While the early Cambrian showed such diversification that it has been named the Cambrian Explosion, this changed later in the period, when there occurred a sharp drop in biodiversity. About 515 million years ago, the number of species going extinct exceeded the number of new species appearing. Five million years later, the number of genera had dropped from an earlier peak of about 600 to just 450. Also, the speciation rate in many groups was reduced to between a fifth and a third of previous levels. 500 million years ago, oxygen levels fell dramatically in the oceans, leading to hypoxia, while the level of poisonous hydrogen sulfide simultaneously increased, causing another extinction. The later half of Cambrian was surprisingly barren and show evidence of several rapid extinction events; the stromatolites which had been replaced by reef building sponges known as Archaeocyatha, returned once more as the archaeocyathids became extinct. This declining trend did not change until the Great Ordovician Biodiversification Event.

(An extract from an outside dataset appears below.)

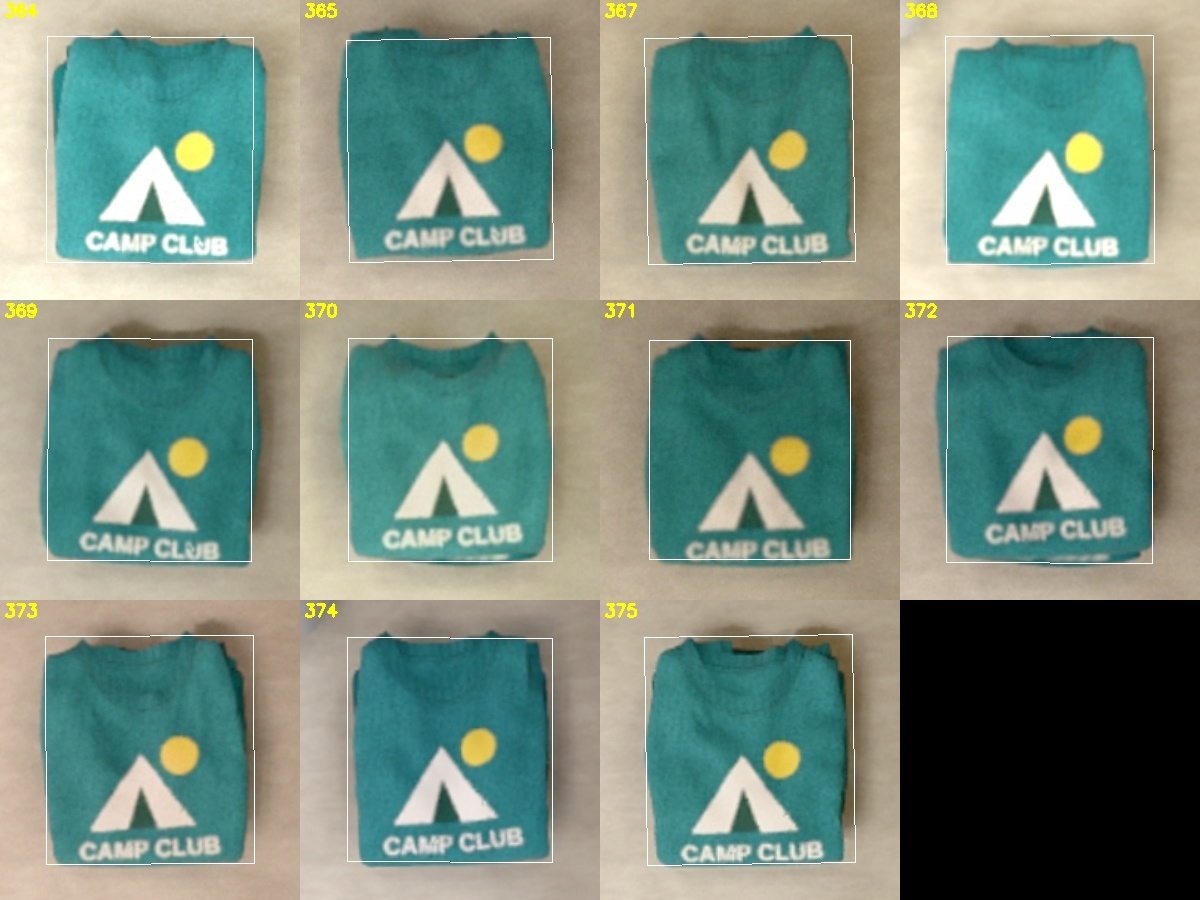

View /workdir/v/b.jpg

Some Cambrian organisms ventured onto land, producing the trace fossils Protichnites and Climactichnites. Fossil evidence suggests that euthycarcinoids, an extinct group of arthropods, produced at least some of the Protichnites. Fossils of the track-maker of Climactichnites have not been found; however, fossil trackways and resting traces suggest a large, slug-like mollusk.
In contrast to later periods, the Cambrian fauna was somewhat restricted; free-floating organisms were rare, with the majority living on or close to the sea floor; and mineralizing animals were rarer than in future periods, in part due to the unfavourable ocean chemistry.
Many modes of preservation are unique to the Cambrian, and some preserve soft body parts, resulting in an abundance of Lagerstätten.